Namun tidak semua orang Tionghoa Benteng bermarga Ong adalah keturunan
Aixinjueluo. Keturunan Kaisar Qianlong kini mengggunakan nama Indonesia Wangsa
Mulya /Wangsa Mulia, untuk membedakan diri dari marga Ong yang lain. Nama
Wangsa Mulia sendiri berasal dari bahasa sanskerta, Wangsa (dinasti), dan Mulia
(murni) apabila diterjemahkan ke bahasa inggris menjadi "Pure Dynasty". Sedangkan
kata "Qing" sendiri berarti "pure". Sehingga secara harafiah Wangsa Mulia dalam
Bahasa Sansekerta berarti "Qing Dynasty".

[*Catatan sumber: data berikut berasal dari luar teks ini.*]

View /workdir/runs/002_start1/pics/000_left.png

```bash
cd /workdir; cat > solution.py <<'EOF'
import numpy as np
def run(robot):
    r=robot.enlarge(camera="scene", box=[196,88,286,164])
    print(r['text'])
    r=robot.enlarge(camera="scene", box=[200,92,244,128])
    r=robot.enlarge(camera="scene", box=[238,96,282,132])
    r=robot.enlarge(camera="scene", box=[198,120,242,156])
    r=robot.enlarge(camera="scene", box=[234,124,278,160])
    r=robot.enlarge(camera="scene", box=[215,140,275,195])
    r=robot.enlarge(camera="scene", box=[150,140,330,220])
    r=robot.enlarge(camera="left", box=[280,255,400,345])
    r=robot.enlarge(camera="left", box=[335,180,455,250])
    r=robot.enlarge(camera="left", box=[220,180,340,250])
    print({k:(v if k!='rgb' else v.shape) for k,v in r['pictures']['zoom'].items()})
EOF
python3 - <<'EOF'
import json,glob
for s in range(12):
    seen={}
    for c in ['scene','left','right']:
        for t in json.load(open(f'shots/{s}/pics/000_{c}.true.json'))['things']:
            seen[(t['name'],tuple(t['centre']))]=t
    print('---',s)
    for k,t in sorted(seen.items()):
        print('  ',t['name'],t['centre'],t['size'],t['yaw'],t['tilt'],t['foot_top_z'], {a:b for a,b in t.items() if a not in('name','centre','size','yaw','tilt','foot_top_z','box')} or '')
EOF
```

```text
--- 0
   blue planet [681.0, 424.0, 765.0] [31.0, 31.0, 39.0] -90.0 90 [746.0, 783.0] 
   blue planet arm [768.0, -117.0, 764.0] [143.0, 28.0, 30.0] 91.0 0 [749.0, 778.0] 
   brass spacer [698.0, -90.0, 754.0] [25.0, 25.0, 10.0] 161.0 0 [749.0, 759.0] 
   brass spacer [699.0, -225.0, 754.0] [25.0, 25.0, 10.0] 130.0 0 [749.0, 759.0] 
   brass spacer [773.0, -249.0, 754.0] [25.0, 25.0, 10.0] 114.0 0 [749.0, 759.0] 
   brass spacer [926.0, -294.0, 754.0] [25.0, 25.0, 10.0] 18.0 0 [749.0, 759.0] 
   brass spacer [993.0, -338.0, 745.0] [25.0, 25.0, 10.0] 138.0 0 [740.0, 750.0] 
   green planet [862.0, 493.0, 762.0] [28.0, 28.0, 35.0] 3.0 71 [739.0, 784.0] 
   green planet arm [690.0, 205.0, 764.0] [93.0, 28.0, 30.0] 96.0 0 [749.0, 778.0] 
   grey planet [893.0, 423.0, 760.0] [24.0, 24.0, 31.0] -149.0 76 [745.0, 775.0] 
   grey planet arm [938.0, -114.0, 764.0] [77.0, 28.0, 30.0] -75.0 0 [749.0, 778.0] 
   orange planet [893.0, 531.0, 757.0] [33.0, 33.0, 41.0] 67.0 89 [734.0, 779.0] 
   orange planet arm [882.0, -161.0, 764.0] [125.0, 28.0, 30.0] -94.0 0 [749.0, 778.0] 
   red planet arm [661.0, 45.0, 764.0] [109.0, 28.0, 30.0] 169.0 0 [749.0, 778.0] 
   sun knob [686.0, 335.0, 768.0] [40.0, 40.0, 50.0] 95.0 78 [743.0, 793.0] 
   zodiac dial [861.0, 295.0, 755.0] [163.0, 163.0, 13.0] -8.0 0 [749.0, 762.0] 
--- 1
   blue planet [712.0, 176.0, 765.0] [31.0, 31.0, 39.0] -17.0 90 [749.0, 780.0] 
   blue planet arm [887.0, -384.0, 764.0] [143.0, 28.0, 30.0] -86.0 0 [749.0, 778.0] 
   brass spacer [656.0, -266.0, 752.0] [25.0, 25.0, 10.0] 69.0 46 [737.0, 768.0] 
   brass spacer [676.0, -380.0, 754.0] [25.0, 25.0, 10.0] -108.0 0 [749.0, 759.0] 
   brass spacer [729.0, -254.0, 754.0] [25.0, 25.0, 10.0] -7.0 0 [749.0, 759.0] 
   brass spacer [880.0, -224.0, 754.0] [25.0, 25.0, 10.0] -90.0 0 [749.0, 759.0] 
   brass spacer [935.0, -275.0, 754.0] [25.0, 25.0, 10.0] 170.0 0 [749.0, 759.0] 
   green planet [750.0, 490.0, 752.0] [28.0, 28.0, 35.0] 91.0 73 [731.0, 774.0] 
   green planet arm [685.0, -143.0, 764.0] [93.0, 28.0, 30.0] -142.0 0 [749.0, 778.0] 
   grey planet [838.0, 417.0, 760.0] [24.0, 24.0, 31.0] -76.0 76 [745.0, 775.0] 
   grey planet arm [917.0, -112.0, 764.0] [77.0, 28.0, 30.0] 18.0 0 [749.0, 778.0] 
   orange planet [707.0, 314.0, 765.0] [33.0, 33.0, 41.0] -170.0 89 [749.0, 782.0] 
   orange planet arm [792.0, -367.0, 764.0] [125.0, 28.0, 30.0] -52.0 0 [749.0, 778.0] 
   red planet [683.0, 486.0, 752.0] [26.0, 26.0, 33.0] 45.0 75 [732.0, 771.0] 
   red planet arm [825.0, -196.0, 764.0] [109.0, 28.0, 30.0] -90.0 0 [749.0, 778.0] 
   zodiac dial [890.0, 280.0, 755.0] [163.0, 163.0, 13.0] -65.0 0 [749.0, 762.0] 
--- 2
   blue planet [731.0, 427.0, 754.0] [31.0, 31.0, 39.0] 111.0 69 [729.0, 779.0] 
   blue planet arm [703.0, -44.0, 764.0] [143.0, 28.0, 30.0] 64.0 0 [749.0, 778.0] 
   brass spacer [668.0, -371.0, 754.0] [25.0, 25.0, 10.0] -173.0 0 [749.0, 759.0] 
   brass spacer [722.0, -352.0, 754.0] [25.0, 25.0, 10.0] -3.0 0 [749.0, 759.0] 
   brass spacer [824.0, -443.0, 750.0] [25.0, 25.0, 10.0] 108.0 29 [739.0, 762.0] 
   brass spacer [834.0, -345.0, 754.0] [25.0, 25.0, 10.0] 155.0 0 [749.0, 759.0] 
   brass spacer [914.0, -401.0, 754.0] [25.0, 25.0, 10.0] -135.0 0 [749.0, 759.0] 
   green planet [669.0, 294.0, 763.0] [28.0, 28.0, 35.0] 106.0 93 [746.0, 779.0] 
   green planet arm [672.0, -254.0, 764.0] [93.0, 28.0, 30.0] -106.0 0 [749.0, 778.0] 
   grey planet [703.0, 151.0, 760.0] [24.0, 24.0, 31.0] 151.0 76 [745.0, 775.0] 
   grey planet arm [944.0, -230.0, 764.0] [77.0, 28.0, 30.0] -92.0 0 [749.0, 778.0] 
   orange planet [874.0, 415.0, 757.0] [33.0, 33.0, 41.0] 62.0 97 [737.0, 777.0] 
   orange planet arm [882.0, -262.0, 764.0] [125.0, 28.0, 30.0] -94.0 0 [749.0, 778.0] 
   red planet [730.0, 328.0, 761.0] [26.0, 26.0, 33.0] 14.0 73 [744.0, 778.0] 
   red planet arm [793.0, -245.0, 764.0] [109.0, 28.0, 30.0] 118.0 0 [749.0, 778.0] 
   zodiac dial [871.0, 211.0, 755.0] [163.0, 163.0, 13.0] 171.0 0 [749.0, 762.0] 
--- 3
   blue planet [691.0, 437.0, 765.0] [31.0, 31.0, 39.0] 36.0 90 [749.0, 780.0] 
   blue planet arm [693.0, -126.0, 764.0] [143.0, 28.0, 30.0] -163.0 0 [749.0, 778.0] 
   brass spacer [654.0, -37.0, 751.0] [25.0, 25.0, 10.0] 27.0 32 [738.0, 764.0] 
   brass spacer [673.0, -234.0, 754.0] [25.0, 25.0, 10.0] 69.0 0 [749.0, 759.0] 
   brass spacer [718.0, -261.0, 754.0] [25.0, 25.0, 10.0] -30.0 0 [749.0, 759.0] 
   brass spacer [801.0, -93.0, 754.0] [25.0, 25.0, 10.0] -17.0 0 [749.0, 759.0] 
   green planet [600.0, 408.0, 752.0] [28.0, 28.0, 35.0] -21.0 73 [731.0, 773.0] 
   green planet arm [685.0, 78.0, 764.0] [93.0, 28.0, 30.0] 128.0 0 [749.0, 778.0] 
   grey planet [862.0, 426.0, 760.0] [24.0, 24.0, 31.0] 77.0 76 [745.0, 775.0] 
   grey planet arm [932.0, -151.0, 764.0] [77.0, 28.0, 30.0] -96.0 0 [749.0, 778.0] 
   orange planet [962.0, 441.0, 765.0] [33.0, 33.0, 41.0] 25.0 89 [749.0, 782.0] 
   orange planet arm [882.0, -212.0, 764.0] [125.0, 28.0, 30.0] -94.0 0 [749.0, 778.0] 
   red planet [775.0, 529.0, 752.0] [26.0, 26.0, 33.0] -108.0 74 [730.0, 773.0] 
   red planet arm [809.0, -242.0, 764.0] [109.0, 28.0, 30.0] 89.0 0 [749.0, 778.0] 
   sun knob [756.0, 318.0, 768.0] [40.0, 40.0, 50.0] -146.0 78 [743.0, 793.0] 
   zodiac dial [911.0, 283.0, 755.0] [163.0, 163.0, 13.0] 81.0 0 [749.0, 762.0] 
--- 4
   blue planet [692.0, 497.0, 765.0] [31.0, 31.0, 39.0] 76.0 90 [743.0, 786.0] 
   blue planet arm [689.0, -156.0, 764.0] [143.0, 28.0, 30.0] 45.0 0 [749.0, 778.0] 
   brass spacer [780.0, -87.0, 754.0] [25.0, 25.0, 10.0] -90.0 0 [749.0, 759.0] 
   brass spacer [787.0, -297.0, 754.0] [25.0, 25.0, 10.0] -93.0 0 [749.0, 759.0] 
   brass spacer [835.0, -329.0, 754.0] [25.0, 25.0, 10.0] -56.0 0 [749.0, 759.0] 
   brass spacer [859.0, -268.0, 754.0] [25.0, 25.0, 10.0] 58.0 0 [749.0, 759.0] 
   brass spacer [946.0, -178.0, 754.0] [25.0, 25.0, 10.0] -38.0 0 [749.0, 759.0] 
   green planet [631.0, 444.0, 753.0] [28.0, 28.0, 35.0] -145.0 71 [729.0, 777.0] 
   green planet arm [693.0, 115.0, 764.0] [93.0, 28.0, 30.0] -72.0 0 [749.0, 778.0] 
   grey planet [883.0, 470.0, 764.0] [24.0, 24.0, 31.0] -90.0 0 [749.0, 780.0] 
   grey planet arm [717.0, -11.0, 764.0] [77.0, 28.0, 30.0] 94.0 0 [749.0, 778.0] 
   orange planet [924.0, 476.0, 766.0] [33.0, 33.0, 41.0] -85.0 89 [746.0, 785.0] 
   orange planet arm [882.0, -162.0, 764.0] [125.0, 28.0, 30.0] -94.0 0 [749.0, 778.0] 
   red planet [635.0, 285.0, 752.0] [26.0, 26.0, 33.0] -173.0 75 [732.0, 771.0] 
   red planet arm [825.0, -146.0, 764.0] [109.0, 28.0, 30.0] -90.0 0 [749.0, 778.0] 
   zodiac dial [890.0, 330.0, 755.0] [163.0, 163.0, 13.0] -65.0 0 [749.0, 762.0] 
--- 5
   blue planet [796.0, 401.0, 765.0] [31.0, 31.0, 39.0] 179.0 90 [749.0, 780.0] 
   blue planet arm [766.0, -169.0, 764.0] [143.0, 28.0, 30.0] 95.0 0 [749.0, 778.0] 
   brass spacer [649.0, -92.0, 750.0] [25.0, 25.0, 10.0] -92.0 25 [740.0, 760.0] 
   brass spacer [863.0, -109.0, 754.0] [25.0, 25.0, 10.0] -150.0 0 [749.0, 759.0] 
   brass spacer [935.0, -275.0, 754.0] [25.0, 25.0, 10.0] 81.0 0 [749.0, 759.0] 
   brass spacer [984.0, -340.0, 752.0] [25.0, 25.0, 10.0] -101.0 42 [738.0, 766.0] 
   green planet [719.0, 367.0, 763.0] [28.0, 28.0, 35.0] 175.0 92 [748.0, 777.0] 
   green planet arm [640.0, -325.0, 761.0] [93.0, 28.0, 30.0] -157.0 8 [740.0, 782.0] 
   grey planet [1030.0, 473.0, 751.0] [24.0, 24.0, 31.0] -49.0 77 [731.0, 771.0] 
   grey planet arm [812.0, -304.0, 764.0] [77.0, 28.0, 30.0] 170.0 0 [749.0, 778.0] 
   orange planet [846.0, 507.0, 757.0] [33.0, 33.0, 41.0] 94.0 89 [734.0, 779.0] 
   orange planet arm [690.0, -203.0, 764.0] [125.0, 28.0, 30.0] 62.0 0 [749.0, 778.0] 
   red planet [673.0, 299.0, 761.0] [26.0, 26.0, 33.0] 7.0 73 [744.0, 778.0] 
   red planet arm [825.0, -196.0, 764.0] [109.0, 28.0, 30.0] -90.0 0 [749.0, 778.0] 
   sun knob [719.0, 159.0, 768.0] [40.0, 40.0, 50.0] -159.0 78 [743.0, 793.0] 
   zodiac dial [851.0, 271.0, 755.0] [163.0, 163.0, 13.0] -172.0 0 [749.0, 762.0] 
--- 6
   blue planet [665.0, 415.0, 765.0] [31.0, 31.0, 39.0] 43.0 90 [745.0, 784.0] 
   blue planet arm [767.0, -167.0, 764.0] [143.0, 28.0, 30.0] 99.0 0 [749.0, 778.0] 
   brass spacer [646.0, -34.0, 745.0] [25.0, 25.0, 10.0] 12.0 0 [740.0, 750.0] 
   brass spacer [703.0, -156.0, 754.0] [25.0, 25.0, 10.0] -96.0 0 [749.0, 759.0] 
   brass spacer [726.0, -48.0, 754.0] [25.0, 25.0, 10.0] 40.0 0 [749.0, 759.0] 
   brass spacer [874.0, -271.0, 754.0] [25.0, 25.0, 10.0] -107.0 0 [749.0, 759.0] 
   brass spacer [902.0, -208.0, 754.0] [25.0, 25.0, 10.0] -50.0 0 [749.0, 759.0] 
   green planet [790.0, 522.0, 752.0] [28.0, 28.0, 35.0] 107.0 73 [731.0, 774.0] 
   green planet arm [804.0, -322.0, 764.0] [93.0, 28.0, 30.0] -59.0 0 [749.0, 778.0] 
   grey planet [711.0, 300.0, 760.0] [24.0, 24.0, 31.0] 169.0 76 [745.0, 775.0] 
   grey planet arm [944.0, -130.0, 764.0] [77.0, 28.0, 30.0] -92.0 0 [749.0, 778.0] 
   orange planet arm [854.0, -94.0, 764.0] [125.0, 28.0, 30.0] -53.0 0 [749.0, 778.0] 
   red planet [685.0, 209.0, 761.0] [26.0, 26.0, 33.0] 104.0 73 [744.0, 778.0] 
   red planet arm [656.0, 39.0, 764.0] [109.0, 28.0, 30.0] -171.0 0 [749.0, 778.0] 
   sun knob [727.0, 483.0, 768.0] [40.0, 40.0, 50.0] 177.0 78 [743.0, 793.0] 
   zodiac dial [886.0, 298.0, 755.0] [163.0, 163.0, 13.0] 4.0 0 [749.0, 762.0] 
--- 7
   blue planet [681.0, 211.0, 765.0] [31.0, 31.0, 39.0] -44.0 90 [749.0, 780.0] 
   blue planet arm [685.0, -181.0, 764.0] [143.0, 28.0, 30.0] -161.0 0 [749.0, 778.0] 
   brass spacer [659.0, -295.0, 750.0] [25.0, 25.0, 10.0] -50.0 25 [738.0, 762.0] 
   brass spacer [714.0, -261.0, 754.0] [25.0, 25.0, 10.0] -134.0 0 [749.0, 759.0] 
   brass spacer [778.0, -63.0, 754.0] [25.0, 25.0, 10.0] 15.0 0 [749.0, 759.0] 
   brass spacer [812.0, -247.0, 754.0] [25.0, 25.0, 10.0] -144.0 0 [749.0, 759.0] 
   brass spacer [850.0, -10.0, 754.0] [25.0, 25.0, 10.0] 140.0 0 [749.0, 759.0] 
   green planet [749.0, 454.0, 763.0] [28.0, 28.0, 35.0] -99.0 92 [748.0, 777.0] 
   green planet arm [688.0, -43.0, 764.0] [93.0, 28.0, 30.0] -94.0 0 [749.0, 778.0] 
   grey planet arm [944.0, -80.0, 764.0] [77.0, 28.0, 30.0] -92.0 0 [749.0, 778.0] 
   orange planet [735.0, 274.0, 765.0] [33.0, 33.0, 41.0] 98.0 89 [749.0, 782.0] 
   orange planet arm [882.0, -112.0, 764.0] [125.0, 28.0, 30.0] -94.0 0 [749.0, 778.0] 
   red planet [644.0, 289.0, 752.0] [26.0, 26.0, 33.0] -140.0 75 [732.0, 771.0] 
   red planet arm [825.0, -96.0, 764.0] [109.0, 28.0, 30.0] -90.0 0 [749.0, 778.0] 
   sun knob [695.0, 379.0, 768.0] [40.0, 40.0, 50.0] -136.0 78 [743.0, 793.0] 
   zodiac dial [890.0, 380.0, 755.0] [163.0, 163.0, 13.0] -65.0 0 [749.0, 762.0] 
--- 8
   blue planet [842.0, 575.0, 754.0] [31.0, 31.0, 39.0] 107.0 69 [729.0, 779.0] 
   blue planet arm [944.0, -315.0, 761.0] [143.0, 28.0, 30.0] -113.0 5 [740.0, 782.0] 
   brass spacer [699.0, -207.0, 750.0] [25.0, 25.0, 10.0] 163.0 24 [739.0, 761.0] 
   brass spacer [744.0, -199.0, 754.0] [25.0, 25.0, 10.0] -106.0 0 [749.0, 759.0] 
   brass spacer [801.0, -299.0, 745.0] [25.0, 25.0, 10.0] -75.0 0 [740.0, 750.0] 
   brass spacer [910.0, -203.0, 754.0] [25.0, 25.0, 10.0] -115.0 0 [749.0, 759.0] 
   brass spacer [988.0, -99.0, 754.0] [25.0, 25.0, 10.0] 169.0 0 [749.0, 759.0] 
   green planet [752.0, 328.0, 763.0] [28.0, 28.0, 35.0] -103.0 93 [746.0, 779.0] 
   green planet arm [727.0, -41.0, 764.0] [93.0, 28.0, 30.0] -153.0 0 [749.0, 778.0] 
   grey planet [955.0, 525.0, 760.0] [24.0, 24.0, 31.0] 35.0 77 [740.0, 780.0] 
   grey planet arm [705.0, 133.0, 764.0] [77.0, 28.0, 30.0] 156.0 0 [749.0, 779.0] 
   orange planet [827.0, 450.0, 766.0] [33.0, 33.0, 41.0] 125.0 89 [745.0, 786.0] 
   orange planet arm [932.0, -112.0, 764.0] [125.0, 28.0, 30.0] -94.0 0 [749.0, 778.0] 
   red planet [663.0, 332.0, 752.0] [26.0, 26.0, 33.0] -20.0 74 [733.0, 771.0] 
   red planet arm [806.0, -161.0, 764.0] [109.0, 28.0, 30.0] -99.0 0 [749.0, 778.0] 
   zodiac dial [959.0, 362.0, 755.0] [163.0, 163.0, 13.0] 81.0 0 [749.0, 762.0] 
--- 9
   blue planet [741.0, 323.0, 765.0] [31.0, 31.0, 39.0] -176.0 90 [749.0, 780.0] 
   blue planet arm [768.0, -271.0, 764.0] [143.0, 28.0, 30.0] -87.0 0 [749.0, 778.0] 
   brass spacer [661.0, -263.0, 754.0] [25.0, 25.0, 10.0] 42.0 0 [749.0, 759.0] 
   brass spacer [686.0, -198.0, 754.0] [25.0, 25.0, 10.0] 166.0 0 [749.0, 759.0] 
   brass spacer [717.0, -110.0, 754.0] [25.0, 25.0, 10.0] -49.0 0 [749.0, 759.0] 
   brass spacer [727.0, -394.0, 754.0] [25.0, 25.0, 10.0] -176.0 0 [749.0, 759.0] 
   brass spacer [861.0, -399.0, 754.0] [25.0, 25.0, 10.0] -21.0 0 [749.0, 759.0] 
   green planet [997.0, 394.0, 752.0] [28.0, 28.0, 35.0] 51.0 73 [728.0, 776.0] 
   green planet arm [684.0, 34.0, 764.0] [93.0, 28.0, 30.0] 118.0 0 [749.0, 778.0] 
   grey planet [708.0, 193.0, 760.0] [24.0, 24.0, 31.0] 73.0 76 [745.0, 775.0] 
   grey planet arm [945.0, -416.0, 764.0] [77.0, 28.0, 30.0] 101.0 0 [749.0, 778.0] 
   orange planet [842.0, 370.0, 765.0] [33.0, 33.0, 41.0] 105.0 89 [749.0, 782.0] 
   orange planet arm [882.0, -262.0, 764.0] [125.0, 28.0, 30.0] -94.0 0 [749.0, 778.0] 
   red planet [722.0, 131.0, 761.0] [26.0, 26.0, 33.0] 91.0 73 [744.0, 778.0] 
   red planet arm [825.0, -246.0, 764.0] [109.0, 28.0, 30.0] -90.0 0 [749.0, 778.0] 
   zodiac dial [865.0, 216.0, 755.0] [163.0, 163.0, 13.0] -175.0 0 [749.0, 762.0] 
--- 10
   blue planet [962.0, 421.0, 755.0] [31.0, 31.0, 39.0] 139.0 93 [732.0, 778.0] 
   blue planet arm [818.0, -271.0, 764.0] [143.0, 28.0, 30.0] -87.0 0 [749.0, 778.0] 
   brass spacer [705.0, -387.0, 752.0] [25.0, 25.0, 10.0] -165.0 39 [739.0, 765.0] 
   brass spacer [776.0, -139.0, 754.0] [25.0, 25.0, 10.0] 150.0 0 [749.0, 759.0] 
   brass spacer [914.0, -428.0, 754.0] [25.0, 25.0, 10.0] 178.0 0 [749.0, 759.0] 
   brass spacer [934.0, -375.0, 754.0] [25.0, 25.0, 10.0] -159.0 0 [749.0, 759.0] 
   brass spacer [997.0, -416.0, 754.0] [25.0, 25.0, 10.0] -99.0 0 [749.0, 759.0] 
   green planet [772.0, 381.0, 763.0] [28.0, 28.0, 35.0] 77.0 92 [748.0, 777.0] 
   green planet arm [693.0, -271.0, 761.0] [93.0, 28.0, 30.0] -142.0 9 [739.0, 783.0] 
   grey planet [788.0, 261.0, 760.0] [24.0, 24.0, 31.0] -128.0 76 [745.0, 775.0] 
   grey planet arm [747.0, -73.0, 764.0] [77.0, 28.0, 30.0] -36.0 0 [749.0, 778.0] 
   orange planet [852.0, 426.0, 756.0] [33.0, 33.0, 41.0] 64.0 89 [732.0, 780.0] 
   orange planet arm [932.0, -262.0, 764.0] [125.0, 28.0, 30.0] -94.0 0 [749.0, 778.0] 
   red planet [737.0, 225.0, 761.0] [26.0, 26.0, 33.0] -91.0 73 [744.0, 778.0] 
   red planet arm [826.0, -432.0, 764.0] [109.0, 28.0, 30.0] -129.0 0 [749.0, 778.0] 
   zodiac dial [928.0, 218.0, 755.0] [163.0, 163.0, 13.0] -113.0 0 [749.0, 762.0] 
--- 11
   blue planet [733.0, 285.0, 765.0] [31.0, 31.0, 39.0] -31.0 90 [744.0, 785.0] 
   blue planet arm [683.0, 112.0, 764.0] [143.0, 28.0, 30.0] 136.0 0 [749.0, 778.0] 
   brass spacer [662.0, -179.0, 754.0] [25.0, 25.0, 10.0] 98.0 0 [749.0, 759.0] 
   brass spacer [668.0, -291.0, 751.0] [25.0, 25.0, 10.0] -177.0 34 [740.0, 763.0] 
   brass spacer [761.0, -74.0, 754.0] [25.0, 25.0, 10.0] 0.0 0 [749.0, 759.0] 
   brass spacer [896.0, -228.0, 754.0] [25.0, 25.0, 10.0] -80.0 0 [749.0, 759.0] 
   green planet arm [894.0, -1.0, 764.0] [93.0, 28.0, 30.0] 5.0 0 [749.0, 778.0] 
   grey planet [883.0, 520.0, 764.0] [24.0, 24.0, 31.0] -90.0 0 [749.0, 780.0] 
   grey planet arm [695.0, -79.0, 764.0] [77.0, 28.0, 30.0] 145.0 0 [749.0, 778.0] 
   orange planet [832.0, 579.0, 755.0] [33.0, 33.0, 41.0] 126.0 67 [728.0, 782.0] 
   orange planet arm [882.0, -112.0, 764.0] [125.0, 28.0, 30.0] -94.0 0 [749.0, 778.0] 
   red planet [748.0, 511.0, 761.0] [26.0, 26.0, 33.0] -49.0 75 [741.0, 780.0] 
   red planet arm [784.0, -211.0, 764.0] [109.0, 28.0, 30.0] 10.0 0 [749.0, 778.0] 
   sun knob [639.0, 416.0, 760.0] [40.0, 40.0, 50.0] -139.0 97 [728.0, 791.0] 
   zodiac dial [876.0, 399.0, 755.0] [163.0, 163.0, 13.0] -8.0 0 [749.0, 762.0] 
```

Seiring waktu, kebanyakan orang dari keluarga Wangsa Mulya tidak menyadari kalau
mereka adalah keturunan Dinasti Qing, namun bagimanapun juga darah dan napas
Kekaisaran Qing Raya tetap mengalir pada diri mereka. Mereka hidup modern namun
memegang teguh sifat ultra-konservatif seperti feodalisme dan anti-feminisme.
Informasi terbaru menyatakan mereka mewarisi Ketuantanahan luas yang meluputi
daerah yang sekarang adalah sebagian dari BSD dan Gading Serpong.